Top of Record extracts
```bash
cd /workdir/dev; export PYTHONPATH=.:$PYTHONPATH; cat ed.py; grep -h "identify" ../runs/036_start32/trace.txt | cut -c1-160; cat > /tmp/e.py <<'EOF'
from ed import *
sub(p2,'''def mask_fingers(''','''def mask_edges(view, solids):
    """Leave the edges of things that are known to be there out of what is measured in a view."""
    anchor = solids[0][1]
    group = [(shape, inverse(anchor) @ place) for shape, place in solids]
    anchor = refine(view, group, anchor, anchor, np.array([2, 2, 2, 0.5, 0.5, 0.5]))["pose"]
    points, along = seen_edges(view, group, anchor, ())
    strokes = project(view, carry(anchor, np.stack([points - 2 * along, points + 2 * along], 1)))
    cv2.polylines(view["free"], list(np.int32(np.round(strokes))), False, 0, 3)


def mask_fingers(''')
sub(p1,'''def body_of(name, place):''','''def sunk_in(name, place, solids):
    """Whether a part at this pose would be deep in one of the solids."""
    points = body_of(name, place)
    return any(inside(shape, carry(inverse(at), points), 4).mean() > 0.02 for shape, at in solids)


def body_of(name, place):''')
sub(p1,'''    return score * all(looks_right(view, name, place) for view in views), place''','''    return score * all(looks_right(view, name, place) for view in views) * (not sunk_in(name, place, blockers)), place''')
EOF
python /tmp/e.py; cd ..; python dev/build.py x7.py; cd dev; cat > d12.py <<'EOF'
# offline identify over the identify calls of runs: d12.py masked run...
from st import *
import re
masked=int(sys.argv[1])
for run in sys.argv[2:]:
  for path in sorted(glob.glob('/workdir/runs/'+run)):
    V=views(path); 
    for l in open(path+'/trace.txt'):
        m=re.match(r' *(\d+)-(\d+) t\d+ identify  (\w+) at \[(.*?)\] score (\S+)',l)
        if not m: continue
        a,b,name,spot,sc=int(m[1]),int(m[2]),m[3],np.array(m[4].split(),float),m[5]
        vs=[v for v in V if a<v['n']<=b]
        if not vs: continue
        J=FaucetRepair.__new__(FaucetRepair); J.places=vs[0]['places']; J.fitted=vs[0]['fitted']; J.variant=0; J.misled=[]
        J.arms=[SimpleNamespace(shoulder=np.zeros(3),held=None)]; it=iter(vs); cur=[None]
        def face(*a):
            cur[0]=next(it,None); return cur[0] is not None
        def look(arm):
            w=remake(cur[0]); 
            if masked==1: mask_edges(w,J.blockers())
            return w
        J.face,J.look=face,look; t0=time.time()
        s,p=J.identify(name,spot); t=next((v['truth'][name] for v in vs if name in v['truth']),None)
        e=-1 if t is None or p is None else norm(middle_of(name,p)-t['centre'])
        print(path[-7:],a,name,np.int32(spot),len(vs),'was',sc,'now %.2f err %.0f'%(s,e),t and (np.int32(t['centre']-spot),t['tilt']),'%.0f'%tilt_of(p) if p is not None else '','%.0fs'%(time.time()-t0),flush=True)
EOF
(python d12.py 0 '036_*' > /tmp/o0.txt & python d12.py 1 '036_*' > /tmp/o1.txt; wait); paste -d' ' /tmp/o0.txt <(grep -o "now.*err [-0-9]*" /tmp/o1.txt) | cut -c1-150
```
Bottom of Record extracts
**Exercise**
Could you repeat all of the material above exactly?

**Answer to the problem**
```bash
cd /workdir/dev; export PYTHONPATH=.:$PYTHONPATH; cat ed.py; grep -h "identify" ../runs/036_start32/trace.txt | cut -c1-160; cat > /tmp/e.py <<'EOF'
from ed import *
sub(p2,'''def mask_fingers(''','''def mask_edges(view, solids):
    """Leave the edges of things that are known to be there out of what is measured in a view."""
    anchor = solids[0][1]
    group = [(shape, inverse(anchor) @ place) for shape, place in solids]
    anchor = refine(view, group, anchor, anchor, np.array([2, 2, 2, 0.5, 0.5, 0.5]))["pose"]
    points, along = seen_edges(view, group, anchor, ())
    strokes = project(view, carry(anchor, np.stack([points - 2 * along, points + 2 * along], 1)))
    cv2.polylines(view["free"], list(np.int32(np.round(strokes))), False, 0, 3)


def mask_fingers(''')
sub(p1,'''def body_of(name, place):''','''def sunk_in(name, place, solids):
    """Whether a part at this pose would be deep in one of the solids."""
    points = body_of(name, place)
    return any(inside(shape, carry(inverse(at), points), 4).mean() > 0.02 for shape, at in solids)


def body_of(name, place):''')
sub(p1,'''    return score * all(looks_right(view, name, place) for view in views), place''','''    return score * all(looks_right(view, name, place) for view in views) * (not sunk_in(name, place, blockers)), place''')
EOF
python /tmp/e.py; cd ..; python dev/build.py x7.py; cd dev; cat > d12.py <<'EOF'
# offline identify over the identify calls of runs: d12.py masked run...
from st import *
import re
masked=int(sys.argv[1])
for run in sys.argv[2:]:
  for path in sorted(glob.glob('/workdir/runs/'+run)):
    V=views(path); 
    for l in open(path+'/trace.txt'):
        m=re.match(r' *(\d+)-(\d+) t\d+ identify  (\w+) at \[(.*?)\] score (\S+)',l)
        if not m: continue
        a,b,name,spot,sc=int(m[1]),int(m[2]),m[3],np.array(m[4].split(),float),m[5]
        vs=[v for v in V if a<v['n']<=b]
        if not vs: continue
        J=FaucetRepair.__new__(FaucetRepair); J.places=vs[0]['places']; J.fitted=vs[0]['fitted']; J.variant=0; J.misled=[]
        J.arms=[SimpleNamespace(shoulder=np.zeros(3),held=None)]; it=iter(vs); cur=[None]
        def face(*a):
            cur[0]=next(it,None); return cur[0] is not None
        def look(arm):
            w=remake(cur[0]); 
            if masked==1: mask_edges(w,J.blockers())
            return w
        J.face,J.look=face,look; t0=time.time()
        s,p=J.identify(name,spot); t=next((v['truth'][name] for v in vs if name in v['truth']),None)
        e=-1 if t is None or p is None else norm(middle_of(name,p)-t['centre'])
        print(path[-7:],a,name,np.int32(spot),len(vs),'was',sc,'now %.2f err %.0f'%(s,e),t and (np.int32(t['centre']-spot),t['tilt']),'%.0f'%tilt_of(p) if p is not None else '','%.0fs'%(time.time()-t0),flush=True)
EOF
(python d12.py 0 '036_*' > /tmp/o0.txt & python d12.py 1 '036_*' > /tmp/o1.txt; wait); paste -d' ' /tmp/o0.txt <(grep -o "now.*err [-0-9]*" /tmp/o1.txt) | cut -c1-150
```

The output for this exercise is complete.